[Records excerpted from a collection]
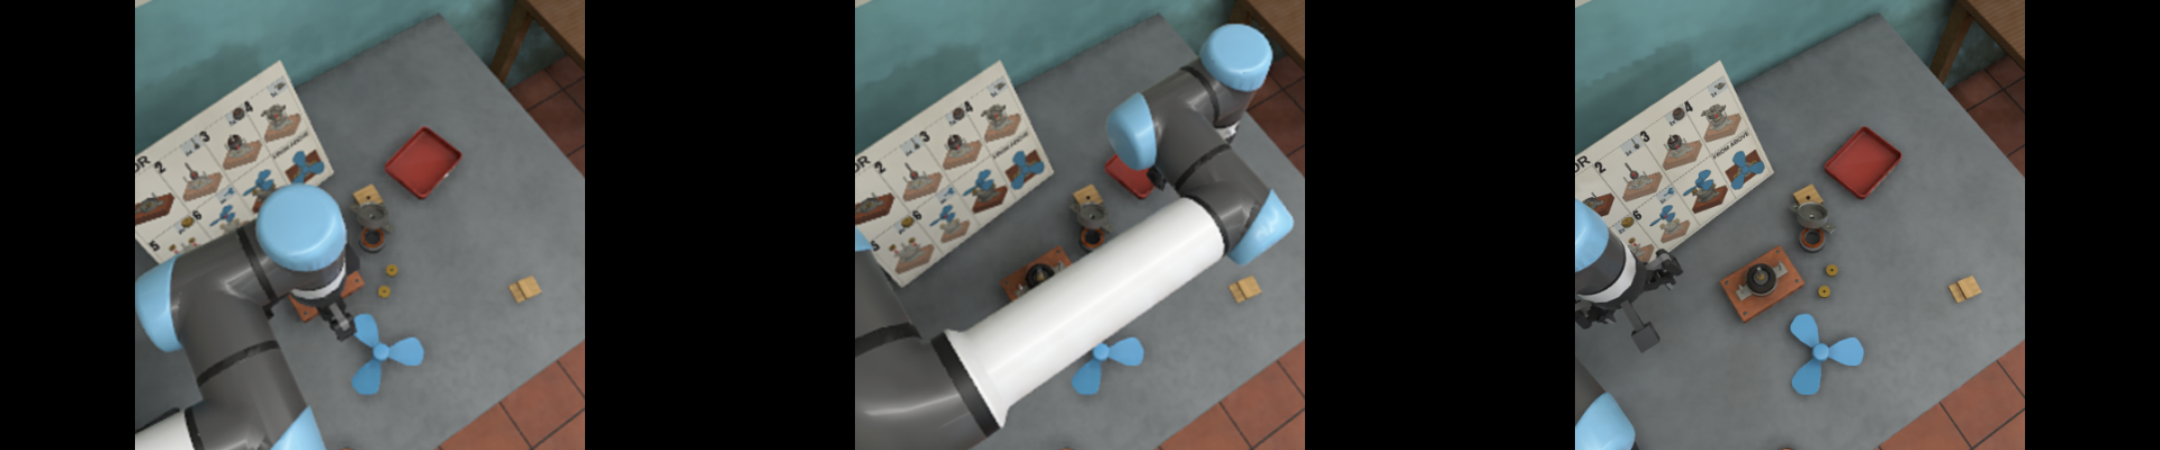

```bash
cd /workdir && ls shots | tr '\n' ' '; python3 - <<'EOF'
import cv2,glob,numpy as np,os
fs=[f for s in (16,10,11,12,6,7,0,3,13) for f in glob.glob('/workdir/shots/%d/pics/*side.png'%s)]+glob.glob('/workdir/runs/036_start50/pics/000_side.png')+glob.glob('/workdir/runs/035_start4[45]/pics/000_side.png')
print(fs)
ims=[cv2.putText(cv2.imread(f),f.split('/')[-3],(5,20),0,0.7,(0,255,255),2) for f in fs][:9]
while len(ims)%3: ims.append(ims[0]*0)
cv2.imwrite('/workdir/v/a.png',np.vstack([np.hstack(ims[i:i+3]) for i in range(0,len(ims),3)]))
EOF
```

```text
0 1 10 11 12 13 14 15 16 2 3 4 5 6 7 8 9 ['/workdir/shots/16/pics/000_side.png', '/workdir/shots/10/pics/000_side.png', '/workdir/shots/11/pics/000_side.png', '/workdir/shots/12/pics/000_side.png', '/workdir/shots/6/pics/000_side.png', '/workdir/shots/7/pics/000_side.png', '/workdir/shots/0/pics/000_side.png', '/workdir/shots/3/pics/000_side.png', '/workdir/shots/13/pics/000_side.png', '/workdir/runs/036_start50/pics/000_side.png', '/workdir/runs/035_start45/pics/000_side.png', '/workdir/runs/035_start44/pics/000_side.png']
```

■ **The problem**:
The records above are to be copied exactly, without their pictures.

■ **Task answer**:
```bash
cd /workdir && ls shots | tr '\n' ' '; python3 - <<'EOF'
import cv2,glob,numpy as np,os
fs=[f for s in (16,10,11,12,6,7,0,3,13) for f in glob.glob('/workdir/shots/%d/pics/*side.png'%s)]+glob.glob('/workdir/runs/036_start50/pics/000_side.png')+glob.glob('/workdir/runs/035_start4[45]/pics/000_side.png')
print(fs)
ims=[cv2.putText(cv2.imread(f),f.split('/')[-3],(5,20),0,0.7,(0,255,255),2) for f in fs][:9]
while len(ims)%3: ims.append(ims[0]*0)
cv2.imwrite('/workdir/v/a.png',np.vstack([np.hstack(ims[i:i+3]) for i in range(0,len(ims),3)]))
EOF
```

```text
0 1 10 11 12 13 14 15 16 2 3 4 5 6 7 8 9 ['/workdir/shots/16/pics/000_side.png', '/workdir/shots/10/pics/000_side.png', '/workdir/shots/11/pics/000_side.png', '/workdir/shots/12/pics/000_side.png', '/workdir/shots/6/pics/000_side.png', '/workdir/shots/7/pics/000_side.png', '/workdir/shots/0/pics/000_side.png', '/workdir/shots/3/pics/000_side.png', '/workdir/shots/13/pics/000_side.png', '/workdir/runs/036_start50/pics/000_side.png', '/workdir/runs/035_start45/pics/000_side.png', '/workdir/runs/035_start44/pics/000_side.png']
```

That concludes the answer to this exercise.